Engine Architecture

Note

This page is a work in progress. If you have any issues or questions, please open a ticket on GitHub.

Limon is a multi-platform, multi-threaded 3D game engine. Engine is built as a monolith, and architecture is not meant to be pluggable. It doesn’t mean there is no extension points. The possible extension methods can be separated by 3 groups:

1. Dynamic Linking Extensions: Those are intended for game developers to use. Version 0.6 has 3 extension types:

   • Actions: These are attached to Trigger volumes, buttons or run on map load. Details can be found at How to Implement an Action
   • Player extensions: They attach to player, and get all inputs, as well as any requests to player interaction. How to Implement a Player Extension has the details.
   • AI actors: They attach to Models, and add agency to them. Details are at How to Implement an AI Actor

2. Not Exposed Extensions: Those are extensions used by Engine developers.
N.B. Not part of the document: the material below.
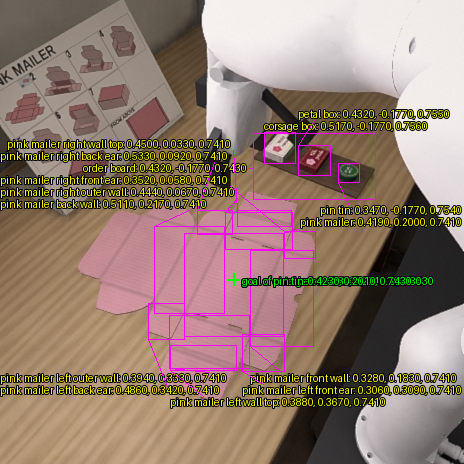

   • Player interface for camera and movement (ex: 3rd person support)
   • GUIObject for GUI elements (ex: Video player)

3. Backend wrappers: Both rendering, sound, and platform(windowing, threading IO) are wrapped to their respective classes. Those are not intended to be extended by users, but engine developers. For example it should be rather easy to add a Vulkan backend for rendering.

   • Rendering: OpenGL
   • Audio: OpenAL
   • Platform: SDL2

Note

Even though SDL2 and OpenAL are wrapped, multiple platform or sound backends not envisioned.

Engine Overview

Subsystems

Rendering

For rendering graphics, Limon uses a custom multi pass forward renderer, built using OpenGL.

All renderable objects are child of class Renderable. World class flags Renderable instances with visibility for camera and lights in simulate step.

There is a PhysicalRenderable child class, that is attached to the physics subsystem. Those which are child of it are also considered shadow casters, and they have void renderWithProgram(GLSLProgram &program) method that allows custom shaders to be used for rendering. Those objects are also batched based on their materials, and instanced rendering is used for batches, if the object is not animated. Per object world transform matrices are held in a array, and uploaded to GPU. For rendering, another array with indexes of world transforms is created and used to render the objects.

Each renderable implements void render() method. World class sets the render target, resolution etc. for shadow map generation. After that, for each light, all visible flagged PhysicalRenderable instances will be rendered using either void renderWithProgram(GLSLProgram &program) or void renderWithProgramInstanced(std::vector<uint32_t> &modelIndices, GLSLProgram &program) for instanced rendering. When the shadow maps for all the lights are ready, normal rendering will be done again using visiblity flags.

Physics

For physics Limon uses Bullet Physics. The only PhysicalObject children are registered to physics subsystem. At version 0.6, there are Model and ModelGroup classes that use Physics. The physical representation of Models are auto generated using the following logic:

1. For each mesh, if another mesh with same name prefixed with “UCX_” that mesh will be used.
2. Else if object is not animated, and static, use the full mesh data to generate rigid body. This is because static objects might be concave.
3. Else if object is not animated, and dynamic, auto generate a hull that encapsulates whole object. Dynamic objects are forced to be convex.
4. Else if object is animated, for each bone, auto generate a hull for the vertices that are attached to that bone. Each of those hulls animate with the object itself

Model groups just groups the models with given physical representations.

IO

IO is handled with multiple levels of abstraction. Part of platform wrapper maps raw input to engine inputs. After that, an implementer of Player will get the input in form of void move(moveDirections) and void rotate(float xPosition, float yPosition, float xChange, float yChange) methods. The Player class has settings that allow different types of interaction, like physical, editor etc. In the end, the inputs are feed to PlayerExtensions, so they can handle them as they see fit.

Sound

Sound backend is OpenAL. A separate thread is used to refresh sound buffers. Sound Assets and sound subsystem complexities are abstracted by Sound GameObject.

GUI

GUI is rendered and IO is handled by normal subsystems. GUI objects must implement GUIRenderable class. If the current Player is flagged with menuInteraction, the GUI objects will react to player input.

Editor

Editor is built using Dear ImGui library. Main part of it is within World class, but to enable custom behaviour, objects get to implement their own editor interfaces.

Game Play and Game Objects

As of version 0.6, Limon engine has following game objects:

• Player
• Light
• Model
• Model Group
• SkyBox
• Trigger Object
• Gui Text
• Gui Image
• Gui Button
• Gui Animation
• Sound

Those object can be used in Editor, and by Triggers. Gameplay layer has an API called LimonAPI, and it has an interface to allow extending, and Limon Engine supports dynamically loading those custom triggers. For details, please check How to Implement an Action

AI

Limon has an interface called ActorInterface that is used to allow custom AI implementations to be used. Each actor will be triggered each simulation step with ActorInformation, which contains the player direction, whether or not player is visible etc. It is possible to ask for a route to player using this interface too, assuming actor is same size with the player.